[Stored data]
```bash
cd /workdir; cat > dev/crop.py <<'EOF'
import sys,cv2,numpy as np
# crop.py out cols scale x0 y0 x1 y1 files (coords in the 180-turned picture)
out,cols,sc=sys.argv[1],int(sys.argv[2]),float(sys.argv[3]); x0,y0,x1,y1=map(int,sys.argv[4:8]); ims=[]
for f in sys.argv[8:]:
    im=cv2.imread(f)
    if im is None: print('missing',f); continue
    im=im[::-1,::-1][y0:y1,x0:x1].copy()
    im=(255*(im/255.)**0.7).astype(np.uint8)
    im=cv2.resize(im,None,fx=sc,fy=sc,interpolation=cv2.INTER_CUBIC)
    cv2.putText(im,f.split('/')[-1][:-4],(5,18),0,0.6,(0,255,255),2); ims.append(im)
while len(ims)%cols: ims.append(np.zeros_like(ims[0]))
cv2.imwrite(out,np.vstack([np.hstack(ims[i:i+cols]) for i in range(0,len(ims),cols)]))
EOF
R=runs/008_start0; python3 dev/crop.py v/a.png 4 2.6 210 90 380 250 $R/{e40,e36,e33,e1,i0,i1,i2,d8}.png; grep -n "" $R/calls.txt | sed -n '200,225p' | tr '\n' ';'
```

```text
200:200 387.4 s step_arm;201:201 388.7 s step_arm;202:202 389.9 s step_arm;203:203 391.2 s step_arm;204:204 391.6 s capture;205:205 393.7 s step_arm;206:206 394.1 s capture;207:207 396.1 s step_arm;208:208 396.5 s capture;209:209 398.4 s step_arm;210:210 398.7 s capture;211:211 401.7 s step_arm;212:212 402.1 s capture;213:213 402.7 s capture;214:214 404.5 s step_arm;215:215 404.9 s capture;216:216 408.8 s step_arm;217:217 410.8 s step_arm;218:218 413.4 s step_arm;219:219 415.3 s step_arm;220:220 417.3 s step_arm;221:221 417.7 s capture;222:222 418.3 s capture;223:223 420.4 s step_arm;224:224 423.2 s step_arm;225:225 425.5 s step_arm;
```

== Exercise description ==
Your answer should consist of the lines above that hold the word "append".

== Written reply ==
    cv2.putText(im,f.split('/')[-1][:-4],(5,18),0,0.6,(0,255,255),2); ims.append(im)
while len(ims)%cols: ims.append(np.zeros_like(ims[0]))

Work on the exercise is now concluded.